En la historia de la cultura homosexual el desarrollo de un espacio de encuentro y socialización ha sido, en gran parte, la propia historia del movimiento y de su legitimación frente a la sociedad: no hay lucha sin terreno. Es posible distinguir una serie de etapas en la formación de una cultura gay que se desarrolla desde la interioridad la experiencia del ámbito privado, hasta el esbozo de una vida anti-burguesa en la construcción de una identidad en movimiento, la utopía móvil. Cabe señalar que, como bien remarca Melo: “Los libros y las películas son parte de la vida de las personas y se aprende en ellos cosas de la vida” (Ídem: 14). Es decir, como diría Oscar Wilde, “la vida imita al arte”, por lo que también será importante su análisis como potencia para la organización de nuevas formas-de-vida.

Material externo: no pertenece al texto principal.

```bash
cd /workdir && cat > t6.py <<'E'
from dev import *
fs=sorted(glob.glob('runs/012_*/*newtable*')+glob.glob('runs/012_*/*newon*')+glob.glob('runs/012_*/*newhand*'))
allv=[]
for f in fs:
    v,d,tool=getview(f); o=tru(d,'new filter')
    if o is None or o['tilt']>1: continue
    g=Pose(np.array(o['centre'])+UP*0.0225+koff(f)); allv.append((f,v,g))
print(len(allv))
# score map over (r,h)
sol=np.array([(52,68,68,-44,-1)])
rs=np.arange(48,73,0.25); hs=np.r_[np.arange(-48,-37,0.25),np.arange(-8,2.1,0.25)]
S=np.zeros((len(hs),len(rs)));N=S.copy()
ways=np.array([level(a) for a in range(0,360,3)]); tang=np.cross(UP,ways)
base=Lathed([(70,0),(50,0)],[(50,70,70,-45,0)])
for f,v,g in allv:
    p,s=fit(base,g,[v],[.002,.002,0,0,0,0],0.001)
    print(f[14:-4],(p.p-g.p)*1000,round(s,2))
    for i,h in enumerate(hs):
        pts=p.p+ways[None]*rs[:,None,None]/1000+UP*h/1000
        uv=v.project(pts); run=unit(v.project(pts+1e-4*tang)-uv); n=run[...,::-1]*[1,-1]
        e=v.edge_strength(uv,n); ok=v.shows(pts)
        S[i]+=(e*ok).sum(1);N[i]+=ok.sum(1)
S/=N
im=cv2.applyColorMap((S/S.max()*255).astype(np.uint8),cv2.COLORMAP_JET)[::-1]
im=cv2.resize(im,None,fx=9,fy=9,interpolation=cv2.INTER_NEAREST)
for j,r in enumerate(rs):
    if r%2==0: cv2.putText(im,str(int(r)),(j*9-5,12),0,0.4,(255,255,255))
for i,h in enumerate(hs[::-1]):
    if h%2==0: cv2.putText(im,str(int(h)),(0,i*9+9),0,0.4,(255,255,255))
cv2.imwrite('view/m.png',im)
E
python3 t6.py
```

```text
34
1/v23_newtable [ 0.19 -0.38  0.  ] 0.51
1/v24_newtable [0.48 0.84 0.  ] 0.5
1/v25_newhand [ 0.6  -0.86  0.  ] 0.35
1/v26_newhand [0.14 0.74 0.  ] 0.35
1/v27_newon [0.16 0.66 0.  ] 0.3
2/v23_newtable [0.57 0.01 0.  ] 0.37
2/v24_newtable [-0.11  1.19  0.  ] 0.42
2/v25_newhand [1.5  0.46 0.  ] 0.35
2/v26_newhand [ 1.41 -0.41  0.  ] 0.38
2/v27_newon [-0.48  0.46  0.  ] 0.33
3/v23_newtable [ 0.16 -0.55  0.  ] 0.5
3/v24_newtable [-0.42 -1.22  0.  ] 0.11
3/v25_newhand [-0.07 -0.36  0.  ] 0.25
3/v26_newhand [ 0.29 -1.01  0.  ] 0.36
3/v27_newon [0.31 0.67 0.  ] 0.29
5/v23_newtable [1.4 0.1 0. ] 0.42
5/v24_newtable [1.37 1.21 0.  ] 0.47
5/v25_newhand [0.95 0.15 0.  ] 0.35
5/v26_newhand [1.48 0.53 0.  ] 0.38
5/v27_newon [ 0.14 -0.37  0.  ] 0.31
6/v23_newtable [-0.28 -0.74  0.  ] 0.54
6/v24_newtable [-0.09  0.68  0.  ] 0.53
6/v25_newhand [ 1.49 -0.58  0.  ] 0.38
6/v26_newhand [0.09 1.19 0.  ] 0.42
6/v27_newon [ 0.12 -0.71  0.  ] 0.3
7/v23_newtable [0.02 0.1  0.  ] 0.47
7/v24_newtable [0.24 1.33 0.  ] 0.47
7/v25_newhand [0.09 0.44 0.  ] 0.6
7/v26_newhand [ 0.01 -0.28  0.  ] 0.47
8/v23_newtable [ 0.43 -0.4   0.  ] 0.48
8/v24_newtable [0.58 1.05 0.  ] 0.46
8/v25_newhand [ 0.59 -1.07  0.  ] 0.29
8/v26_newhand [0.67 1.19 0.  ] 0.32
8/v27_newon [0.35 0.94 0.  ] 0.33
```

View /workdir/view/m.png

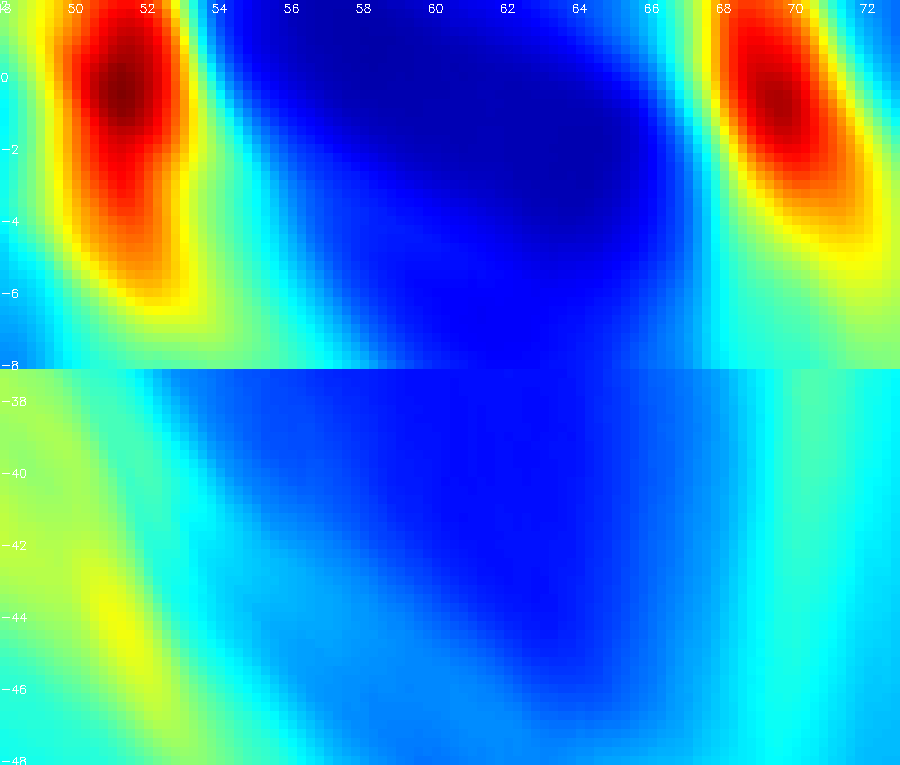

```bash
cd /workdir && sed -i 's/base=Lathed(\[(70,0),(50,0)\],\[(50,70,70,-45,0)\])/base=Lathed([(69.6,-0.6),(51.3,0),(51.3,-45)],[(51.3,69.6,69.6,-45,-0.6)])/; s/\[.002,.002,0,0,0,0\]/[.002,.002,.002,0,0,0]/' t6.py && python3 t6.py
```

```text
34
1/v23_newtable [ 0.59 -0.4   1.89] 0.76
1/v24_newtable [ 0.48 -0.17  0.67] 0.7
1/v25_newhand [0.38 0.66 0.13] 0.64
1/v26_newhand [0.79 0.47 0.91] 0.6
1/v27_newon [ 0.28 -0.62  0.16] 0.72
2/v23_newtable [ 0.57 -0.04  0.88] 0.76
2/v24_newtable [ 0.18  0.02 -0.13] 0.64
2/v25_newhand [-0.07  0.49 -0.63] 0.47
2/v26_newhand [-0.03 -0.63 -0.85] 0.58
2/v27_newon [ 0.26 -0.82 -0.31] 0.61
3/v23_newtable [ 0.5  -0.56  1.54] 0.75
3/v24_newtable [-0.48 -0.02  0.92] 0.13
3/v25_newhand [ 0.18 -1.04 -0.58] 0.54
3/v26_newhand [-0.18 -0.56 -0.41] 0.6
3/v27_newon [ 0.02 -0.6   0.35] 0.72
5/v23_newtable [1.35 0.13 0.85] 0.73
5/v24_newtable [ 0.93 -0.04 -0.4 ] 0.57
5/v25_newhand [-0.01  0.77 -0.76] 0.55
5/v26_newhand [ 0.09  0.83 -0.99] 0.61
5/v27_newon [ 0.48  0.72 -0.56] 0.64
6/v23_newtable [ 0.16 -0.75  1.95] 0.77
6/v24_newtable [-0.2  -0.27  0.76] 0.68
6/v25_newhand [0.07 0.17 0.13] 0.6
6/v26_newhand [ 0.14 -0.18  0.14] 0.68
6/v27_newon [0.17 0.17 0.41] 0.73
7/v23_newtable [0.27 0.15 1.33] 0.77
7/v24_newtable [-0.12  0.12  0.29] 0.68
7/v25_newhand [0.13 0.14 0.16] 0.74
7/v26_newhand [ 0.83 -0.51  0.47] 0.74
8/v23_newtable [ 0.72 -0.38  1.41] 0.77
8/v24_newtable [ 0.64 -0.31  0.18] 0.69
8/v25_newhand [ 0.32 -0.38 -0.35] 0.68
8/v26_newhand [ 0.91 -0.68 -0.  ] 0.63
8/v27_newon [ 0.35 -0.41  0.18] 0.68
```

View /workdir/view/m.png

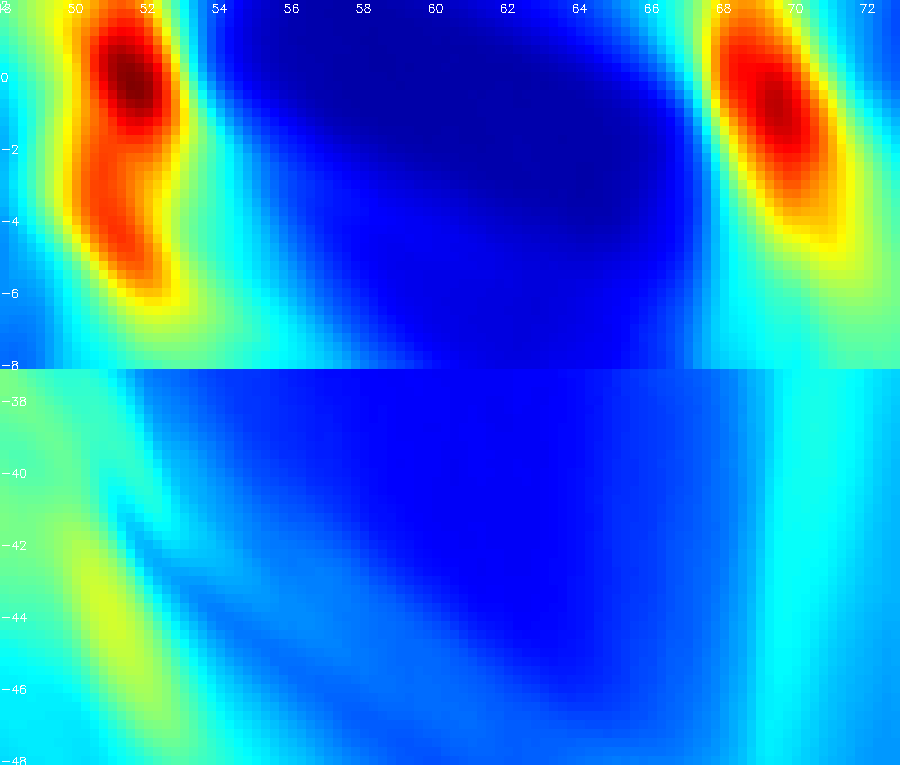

La literatura, como posibilidad de representar no la realidad sino un estado de la imaginación, ha sido uno de esos lugares donde se ha planteado la temática de los “espacios” en relación a una identidad gay en construcción. En The City and the Pillar de Gore Vidal, Queer de William de Burroughs y The dancer from the dance de Andrew Holleran es posible encontrar la evolución histórica de la relación entre los lugares de tránsito y socialización, y la legitimación de una cultura gay, poniendo como punto de inflexión la revuelta de Stonewall-in, que sentó los precedentes para una nueva forma de organización espacial de la sexualidad.
The City and the Pillar
En The City and the Pillar de 1946 es posible observar la representación de un “territorio ajeno”, una alienación espacial de los lugares de socialización públicos. El bar aun es un espacio difuso, donde la posibilidad de entablar una relación con un par o alguien con quien tener sexo implica un trabajo hermenéutico. No es inocente que la breve aventura amorosa entre Jim y Bob se concrete en una cabaña alejada, en el cobijo de la noche (Vidal, 1997: 49-50). El gay se ve obligado a leer el lenguaje corporal o el código de vestimenta para poder iniciar un intento comunicación efectivo, ya que el bar es un lugar institucionalizado como punto de encuentro para heterosexuales y aún no hay ningún espacio público de pertenencia que permita otra expresión sexual. Frente al riesgo de “equivocarse” y “ser descubierto” se genera la obligación de realizar una performance, de estar en pose. Aun habiendo encontrado a un par, no hay exteriorización, la comunicación se mantiene al nivel de la sugerencia, lo implícito, lo tácito.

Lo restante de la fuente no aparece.